‘Do We Care?’ Billboards Urge Empathy, Action on Homelessness

In Featured by K Pak

Public awareness campaign—with stark billboard image of a homeless person asleep on a sheet of cardboard—pushes civic leaders and community to act more swiftly and decisively on homeless crisis.

 ‘Do We Care?’ campaign follows ‘Homeless’ billboards posted in February that echoed the iconic ‘Hollywood’ sign and cut to the heart of the crisis in L.A. and bureaucrats’ lax response.

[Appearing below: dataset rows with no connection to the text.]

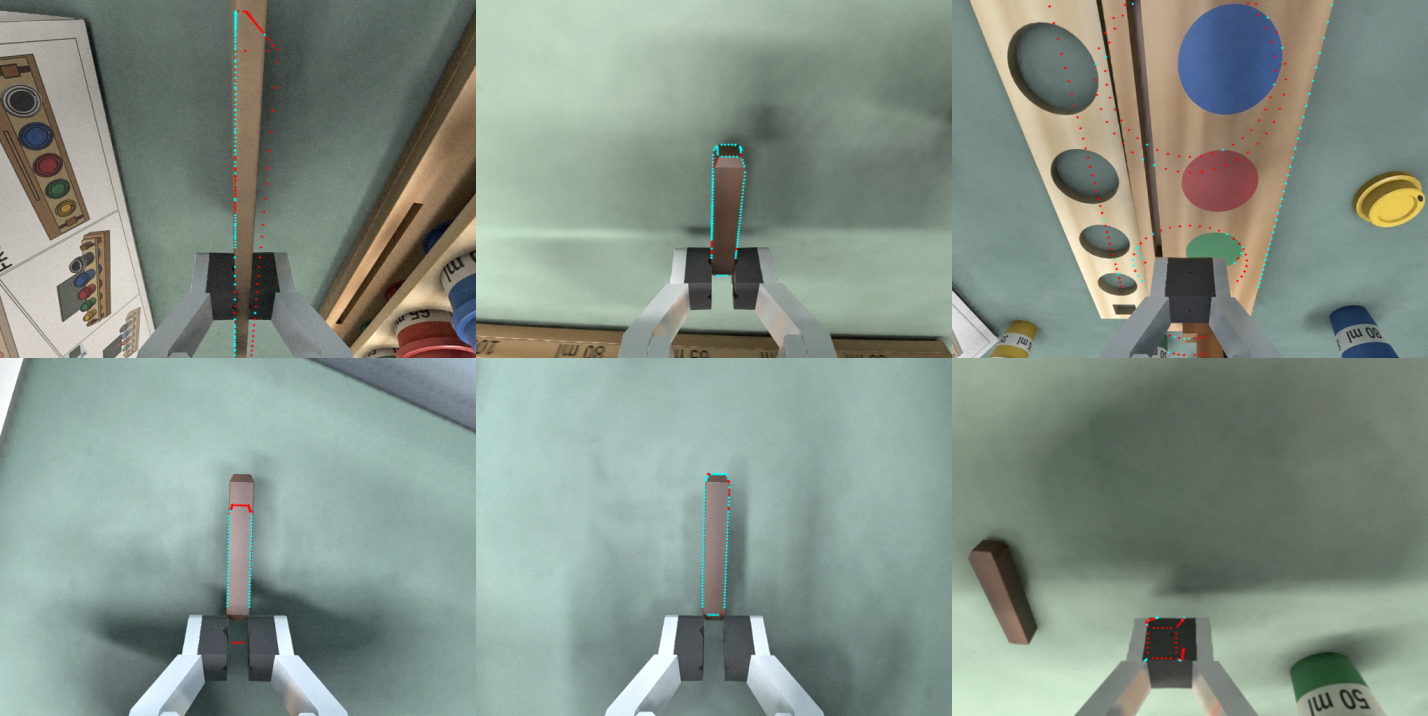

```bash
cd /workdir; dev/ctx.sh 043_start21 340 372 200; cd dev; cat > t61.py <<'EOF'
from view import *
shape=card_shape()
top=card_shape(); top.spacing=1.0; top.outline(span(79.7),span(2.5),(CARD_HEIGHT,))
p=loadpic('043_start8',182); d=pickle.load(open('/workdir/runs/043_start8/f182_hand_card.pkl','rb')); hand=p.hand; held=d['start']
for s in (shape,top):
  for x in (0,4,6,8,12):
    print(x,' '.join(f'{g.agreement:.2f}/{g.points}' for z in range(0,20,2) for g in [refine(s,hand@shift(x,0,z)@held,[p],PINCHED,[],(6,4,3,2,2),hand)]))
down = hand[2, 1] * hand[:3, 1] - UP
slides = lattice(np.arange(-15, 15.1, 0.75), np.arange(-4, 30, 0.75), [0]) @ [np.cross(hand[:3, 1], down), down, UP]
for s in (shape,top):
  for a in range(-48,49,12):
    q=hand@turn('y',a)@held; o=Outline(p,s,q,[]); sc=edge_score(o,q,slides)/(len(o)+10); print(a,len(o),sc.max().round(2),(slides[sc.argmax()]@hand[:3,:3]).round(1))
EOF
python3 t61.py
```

LOS ANGELES (May 23, 2018) Advocates and officials with ‘Healthy Housing Foundation by AHF,’ a new program spearheaded by AHF to address the housing crisis by providing faster access to housing with a focus on addressing the needs of low-income individuals and those unsheltered or homeless, have launched a new public awareness and billboard campaign in Los Angeles intended to encourage civic leaders and the community to act more swiftly and decisively on the homeless crisis. The campaign launched this week with at least 15 billboards posted throughout Greater Los Angeles.

The billboard campaign, simply headlined, ‘Do We Care?’ (with English & Spanish versions) features a stark image of a homeless person asleep on a sheet of cardboard on a sidewalk or the pavement—a horizontal image of an individual stretching the entire 48 foot length of (most) billboard postings—and an image that underscores just how widespread the homeless crisis is in Los Angeles. In addition to the three-word headline (two in Spanish) the only other text on the billboard drives viewers to the website: www.HealthyHousingLA.org

The ‘Do We Care?’ billboard advocacy campaign follows an earlier ‘Homeless’ billboard campaign launched by the same advocates in February. That billboard echoed the famed ‘Hollywood’ sign and was intended put the spotlight on the burgeoning homeless and housing crisis in Los Angeles as well as what many advocates see as a lax, insufficiently urgent response from bureaucrats and elected officials

‘Healthy Housing Foundation by AHF’                                                                                            Late last year AHF launched the ‘Healthy Housing Foundation by AHF’ as part of a community-based effort to address the exploding housing and homelessness crisis in Los Angeles. AHF purchased the Madison Hotel[1], in Downtown L.A. in October 2017, followed quickly by the January, 2018 purchase of a 27-room motel[2]  in the heart of Hollywood then known as the Sunset 8 Motel and renamed the more purposeful ‘Sunrise on Sunset.’. In March 2018, AHF purchased the historic King Edward Hotel on the corner of 5th and Los Angeles Streets.

‘Healthy Housing Foundation by AHF’ is renovating and upgrading all three properties, prioritizing housing placements for individuals—and in the case of the Sunrise on Sunset, individuals AND families—with chronic health conditions (but not necessarily HIV or AIDS).

[1] The purchase price for the Madison Hotel was $7,575,000, (the parking lot was $450K – total $8,025,000.00 less a repair credit of $25K and a donation of $50K to AHF – net price $7,950,000) or approximately $36K per room or unit.

[2] The purchase price for the 27-room Sunset 8 Motel was $4.6 million, or $170,370 per room or unit.